NCJ Number
132120
Journal
Journal of Leisure Research Volume: 23 Issue: 3 Dated: (1991) Pages: 260-271
Date Published
1991
Length
12 pages
Annotation
Questionnaires were administered to 39 adolescent substance abusers who met the criteria for the diagnosis of "psychoactive substance abuse" and a control group of 81 non-substance abusing adolescents to test the hypothesis that adolescent substance abusers are more likely to experience leisure as boredom than non-substance abusers.
Abstract
Substance abusers were significantly more bored with leisure than the non-substance abusers, thereby supporting the hypothesis.
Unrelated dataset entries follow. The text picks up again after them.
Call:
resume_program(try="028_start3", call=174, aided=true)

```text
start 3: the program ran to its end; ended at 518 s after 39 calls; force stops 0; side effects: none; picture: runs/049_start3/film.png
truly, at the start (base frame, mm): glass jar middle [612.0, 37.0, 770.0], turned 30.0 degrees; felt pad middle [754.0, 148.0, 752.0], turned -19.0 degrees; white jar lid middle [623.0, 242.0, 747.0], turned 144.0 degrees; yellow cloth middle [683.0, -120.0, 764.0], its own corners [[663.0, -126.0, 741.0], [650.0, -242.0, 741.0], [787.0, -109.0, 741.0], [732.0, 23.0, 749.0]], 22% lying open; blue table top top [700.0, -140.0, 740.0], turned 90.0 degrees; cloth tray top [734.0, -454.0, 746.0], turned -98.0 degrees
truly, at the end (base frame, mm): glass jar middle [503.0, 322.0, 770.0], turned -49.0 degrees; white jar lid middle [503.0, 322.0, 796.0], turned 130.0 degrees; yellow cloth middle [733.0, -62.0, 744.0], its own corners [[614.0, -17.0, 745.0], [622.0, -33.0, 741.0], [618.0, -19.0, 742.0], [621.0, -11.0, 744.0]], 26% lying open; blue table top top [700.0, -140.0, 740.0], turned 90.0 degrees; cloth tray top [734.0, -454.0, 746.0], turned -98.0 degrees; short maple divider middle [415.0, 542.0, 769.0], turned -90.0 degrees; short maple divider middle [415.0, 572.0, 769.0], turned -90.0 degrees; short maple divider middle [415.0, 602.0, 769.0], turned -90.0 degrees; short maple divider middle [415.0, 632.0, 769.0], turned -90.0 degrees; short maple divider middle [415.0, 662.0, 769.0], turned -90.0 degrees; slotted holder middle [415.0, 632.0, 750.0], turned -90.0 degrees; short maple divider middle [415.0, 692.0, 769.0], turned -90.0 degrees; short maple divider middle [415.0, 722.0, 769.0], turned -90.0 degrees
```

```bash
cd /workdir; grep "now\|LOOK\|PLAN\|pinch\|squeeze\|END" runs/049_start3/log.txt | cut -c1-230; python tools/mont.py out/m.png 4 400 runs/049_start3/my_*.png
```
The two groups differed significantly from one another on ten leisure activities: substance abusers' participation frequency was significantly greater on the activities of football, baseball, gymnastics, skateboarding, rollerskating, attending concerts, and taking a drive; non-substance abusing subjects scored significantly higher on the activities of reading, playing tennis, and going to movies. If leisure activities fail to satisfy the need of substance abusers for optimal arousal, leisure boredom results, and drug use may be the only alternative. The findings suggest that a more experiential approach in treating adolescent substance abusers may be a preferable method for handling substance abuse than traditional cognitive and more passive approaches. 2 tables and 36 references (Author abstract modified)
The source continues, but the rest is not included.